(Closed) Missing my G-ma

posted 8 years ago in Emotional
Post # 3
Member
294 posts
Helper bee
  • Wedding: October 2010

I know what you mean. My grandmother was awesome and I too am sad she will not be there on my big day. Maybe you can honor your grandma in a special way at the ceremony? I’m having one single gardenia placed on the first pew next to where my parents are sitting. Gardenias were my grandmother’s favorite flower so for me, it’s as though she is there watching in spirit. 

Post # 4
Member
2719 posts
Sugar bee
  • Wedding: August 2010

Awww. All I can say is I’m sorry! 🙁 I agree with Ms iPhone-honor her somehow with a single flower, a memorial candle or having a remembrance section in the program.

Post # 5
Member
300 posts
Helper bee
  • Wedding: October 2010

Hugs. I totally feel your pain. My grandma died 7 years ago when we weren’t expecting it and my grandpa died tlast November after a 2 year battle with cancer. Watching him suffer was the most painful that I’ve ever done in my life. My Fiance proposed 2 weeks after he died and I was (and still am) so sad that he won’t be at my wedding. There are still times I break down bawling because of how important he was to me and my entire family. Hang in there and know that you’re making your grandma proud.

Post # 6
Member
654 posts
Busy bee
  • Wedding: July 2010

I completely feel your pain. My grandpa died 4 1/2 yrs ago and its still hard. I’m blessed that my grandma is still with us but there’s definitely still a void. My grandpa would have been the one to walk me down the aisle which makes it even harder. I plan on tying a locket to my bouquet in rememberence but I definitely couldn’t do the flower on a chair as it would just be too hard for me.

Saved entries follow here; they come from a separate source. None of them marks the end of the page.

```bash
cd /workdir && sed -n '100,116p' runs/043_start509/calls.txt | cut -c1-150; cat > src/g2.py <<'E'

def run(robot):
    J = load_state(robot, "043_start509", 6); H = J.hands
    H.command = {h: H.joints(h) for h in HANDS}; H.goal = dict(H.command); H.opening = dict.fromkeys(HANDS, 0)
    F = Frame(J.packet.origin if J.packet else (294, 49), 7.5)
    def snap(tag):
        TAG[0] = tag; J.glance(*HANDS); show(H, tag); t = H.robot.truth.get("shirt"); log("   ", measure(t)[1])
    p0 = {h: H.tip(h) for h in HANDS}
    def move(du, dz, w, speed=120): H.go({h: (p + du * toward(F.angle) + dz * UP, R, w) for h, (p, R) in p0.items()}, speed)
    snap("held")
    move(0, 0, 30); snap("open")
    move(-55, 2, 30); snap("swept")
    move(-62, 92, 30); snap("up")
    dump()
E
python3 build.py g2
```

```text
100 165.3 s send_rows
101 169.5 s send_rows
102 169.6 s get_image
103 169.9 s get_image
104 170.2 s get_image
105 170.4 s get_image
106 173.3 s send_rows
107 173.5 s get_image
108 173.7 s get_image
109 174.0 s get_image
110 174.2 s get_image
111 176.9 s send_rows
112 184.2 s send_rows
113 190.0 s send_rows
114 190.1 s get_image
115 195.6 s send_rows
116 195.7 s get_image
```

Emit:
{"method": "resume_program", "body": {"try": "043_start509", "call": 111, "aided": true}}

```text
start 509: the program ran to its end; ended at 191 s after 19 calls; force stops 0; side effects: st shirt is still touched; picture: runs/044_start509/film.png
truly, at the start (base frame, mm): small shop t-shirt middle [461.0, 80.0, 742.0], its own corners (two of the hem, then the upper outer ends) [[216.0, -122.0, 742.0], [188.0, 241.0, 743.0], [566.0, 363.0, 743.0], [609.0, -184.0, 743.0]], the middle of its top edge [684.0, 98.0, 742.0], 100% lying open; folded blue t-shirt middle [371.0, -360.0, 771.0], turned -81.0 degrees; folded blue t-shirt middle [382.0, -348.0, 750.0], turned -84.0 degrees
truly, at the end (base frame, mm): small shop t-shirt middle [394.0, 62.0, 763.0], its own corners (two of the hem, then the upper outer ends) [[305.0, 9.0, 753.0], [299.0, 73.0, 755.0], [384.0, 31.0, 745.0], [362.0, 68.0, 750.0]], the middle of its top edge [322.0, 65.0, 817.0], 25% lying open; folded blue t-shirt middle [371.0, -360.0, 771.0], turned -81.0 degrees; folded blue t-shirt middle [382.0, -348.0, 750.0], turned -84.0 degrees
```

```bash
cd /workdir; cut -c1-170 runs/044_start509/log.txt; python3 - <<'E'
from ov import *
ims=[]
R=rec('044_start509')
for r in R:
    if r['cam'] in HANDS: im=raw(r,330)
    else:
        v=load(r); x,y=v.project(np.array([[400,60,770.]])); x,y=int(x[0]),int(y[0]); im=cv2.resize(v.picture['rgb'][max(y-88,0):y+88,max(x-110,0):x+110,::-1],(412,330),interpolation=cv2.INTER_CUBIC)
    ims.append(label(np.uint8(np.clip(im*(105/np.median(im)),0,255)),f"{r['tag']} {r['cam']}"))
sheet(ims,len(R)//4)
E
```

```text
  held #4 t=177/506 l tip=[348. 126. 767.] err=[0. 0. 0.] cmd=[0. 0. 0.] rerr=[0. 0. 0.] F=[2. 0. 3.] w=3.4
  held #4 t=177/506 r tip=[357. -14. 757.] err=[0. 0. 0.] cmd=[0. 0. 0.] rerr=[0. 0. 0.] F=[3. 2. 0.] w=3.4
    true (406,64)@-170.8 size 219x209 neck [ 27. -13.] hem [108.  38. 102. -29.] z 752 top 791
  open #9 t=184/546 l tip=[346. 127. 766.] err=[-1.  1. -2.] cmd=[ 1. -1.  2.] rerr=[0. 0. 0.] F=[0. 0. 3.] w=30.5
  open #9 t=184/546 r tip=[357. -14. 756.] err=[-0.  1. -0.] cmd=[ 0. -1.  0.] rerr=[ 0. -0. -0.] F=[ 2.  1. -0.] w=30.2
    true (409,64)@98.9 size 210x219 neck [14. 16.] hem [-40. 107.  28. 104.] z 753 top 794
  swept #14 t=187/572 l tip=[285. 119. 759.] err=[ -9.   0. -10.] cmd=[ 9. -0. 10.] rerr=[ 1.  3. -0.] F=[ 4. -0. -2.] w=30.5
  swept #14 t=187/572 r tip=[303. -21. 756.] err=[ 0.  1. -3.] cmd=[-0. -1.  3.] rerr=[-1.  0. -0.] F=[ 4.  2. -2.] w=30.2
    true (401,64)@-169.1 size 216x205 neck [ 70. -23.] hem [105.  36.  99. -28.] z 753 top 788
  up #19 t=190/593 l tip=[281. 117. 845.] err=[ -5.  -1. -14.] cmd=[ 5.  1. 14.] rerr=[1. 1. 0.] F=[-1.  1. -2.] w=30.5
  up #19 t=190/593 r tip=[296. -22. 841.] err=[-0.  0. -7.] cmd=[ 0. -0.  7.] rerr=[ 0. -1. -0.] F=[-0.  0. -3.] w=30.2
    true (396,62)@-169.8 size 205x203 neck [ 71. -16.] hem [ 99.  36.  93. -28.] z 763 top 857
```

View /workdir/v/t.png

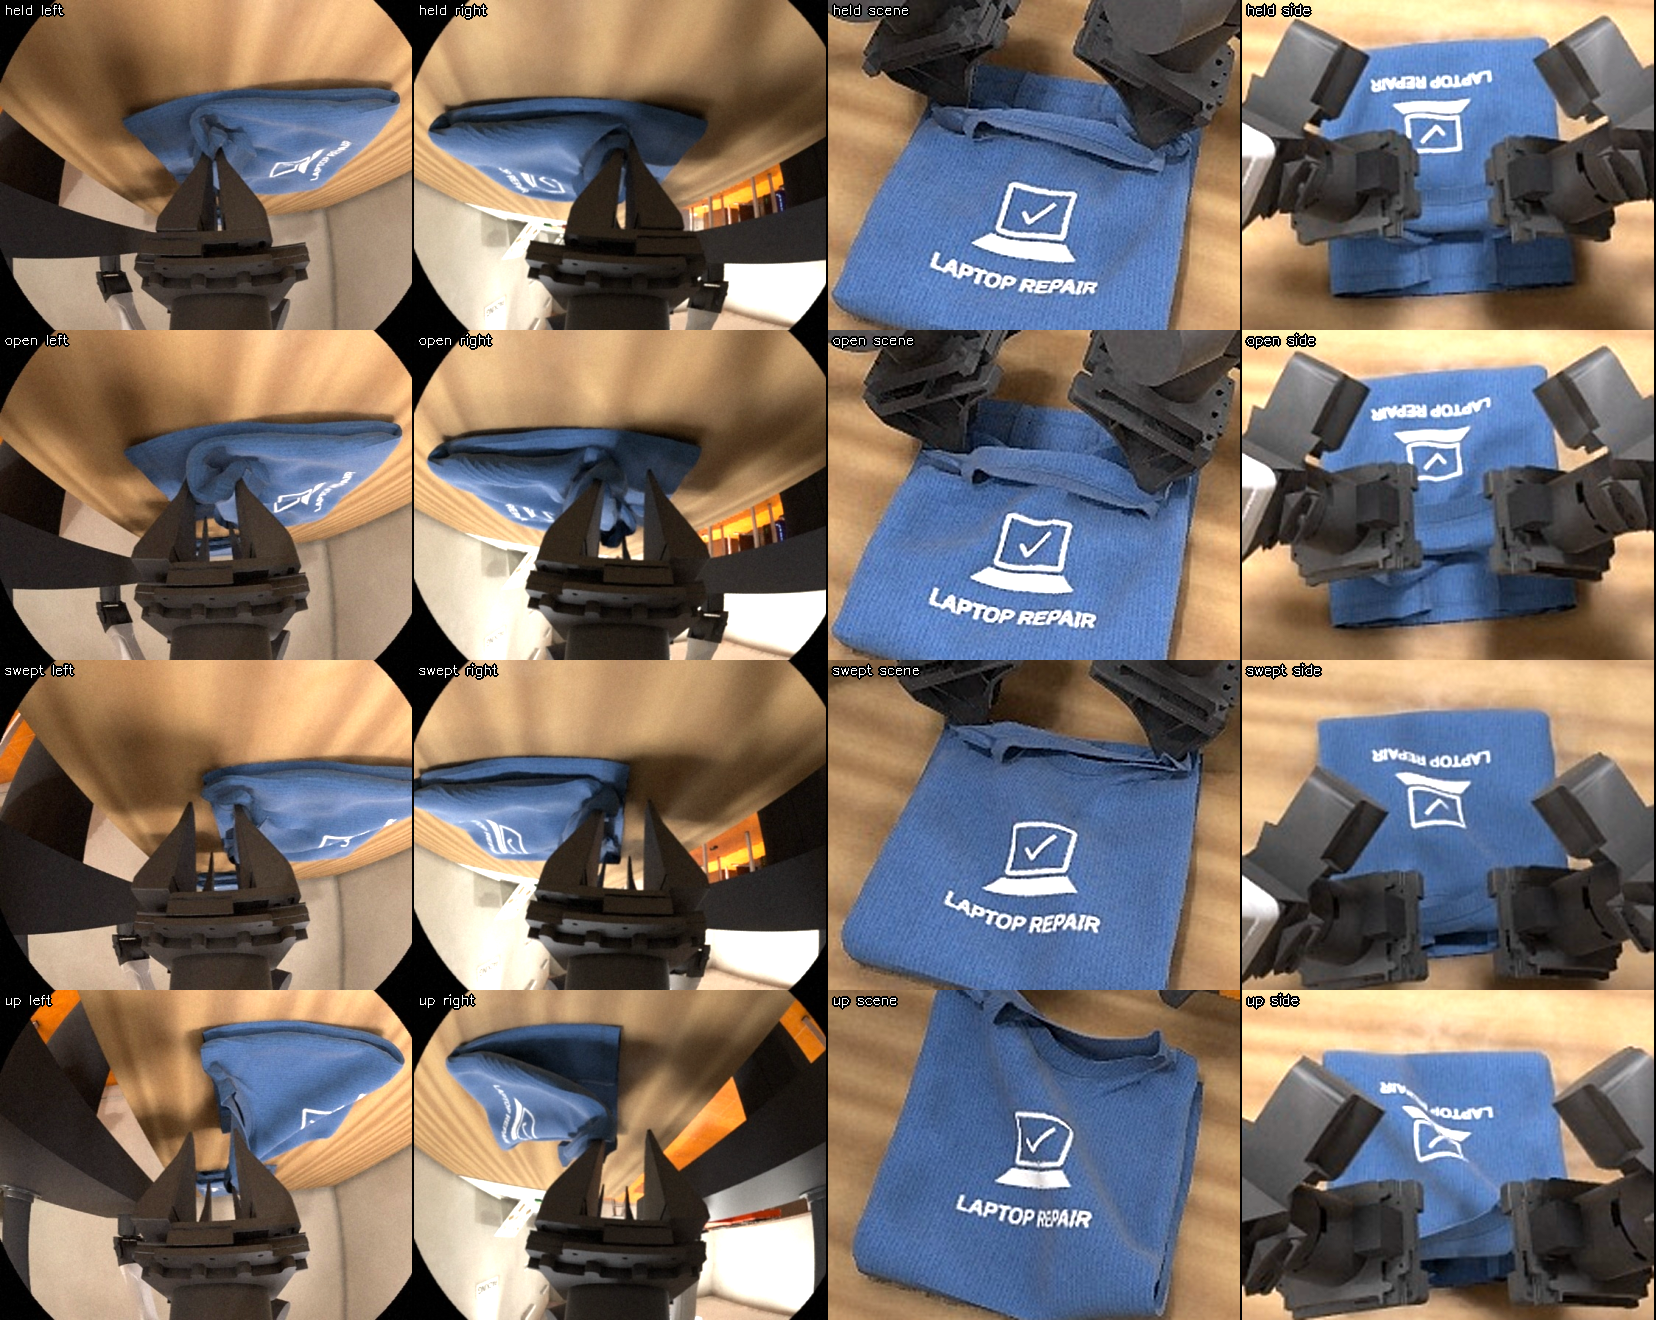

I find comfort in this song lyric from a Snow Patrol song “Even if you can not hear my voice I’ll be right beside you dear” Good Luck and remember she’s always there and its okay to be a baby about it sometimes, I am too 🙂

Post # 7
Member
6572 posts
Bee Keeper
  • Wedding: February 2010

i’m so sorry, i had grandparent issues as well. i was only able to have one grandparent at the wedding, my other grandparents were either too ill to make it or passed away. i felt awful for my husband who didn’t have any grandparents there. we did many different things to honor them; i wore my grandma’s gold bracelet, we used a tallis (prayer shawl) from each of our grandpa’s to cover our chuppah (wedding canopy), we used wedding pictures from parents, grandparents, greatgrandparents, etc. for our table numbers. my grandma who was there saw her picture (i put it at her table) and cried (happy tears), she was supposed to be married to my grandpa for 64 years a week before the wedding, but he passed a while ago.

Post # 8
Member
3 posts
Wannabee
  • Wedding: August 2010

I relate to your feelings all too well… My grandmother passed away last year and I cant help but feel somethign so large “missing” from all of this happiness… I think of how much my grandmother and my fiancee would have adored each other and joked and loved…it breaks my heart I wont be able to dance with her and give her this joy.

I’m working on getting creative to incorporate some things into my wedding as well. She used to cover her hair in synagogue with these lace doilies that I’m going to wrap my bouquet in. I’m so thrilled to have my hands wrapped around those throughout the ceremony… almost like holding her hand. I will also be using my grandfathers prayer shawl (talis) as my chuppah… I’m still thinking of ways to incorporate them more, but I know that they’re joyful whereever they are!!

Wishing you love and comfort. Know how happy she’d be for you right now! Try to imagine her laugh and her hug! Let them be a source of encouragement and pride for you rather than getting you down!!!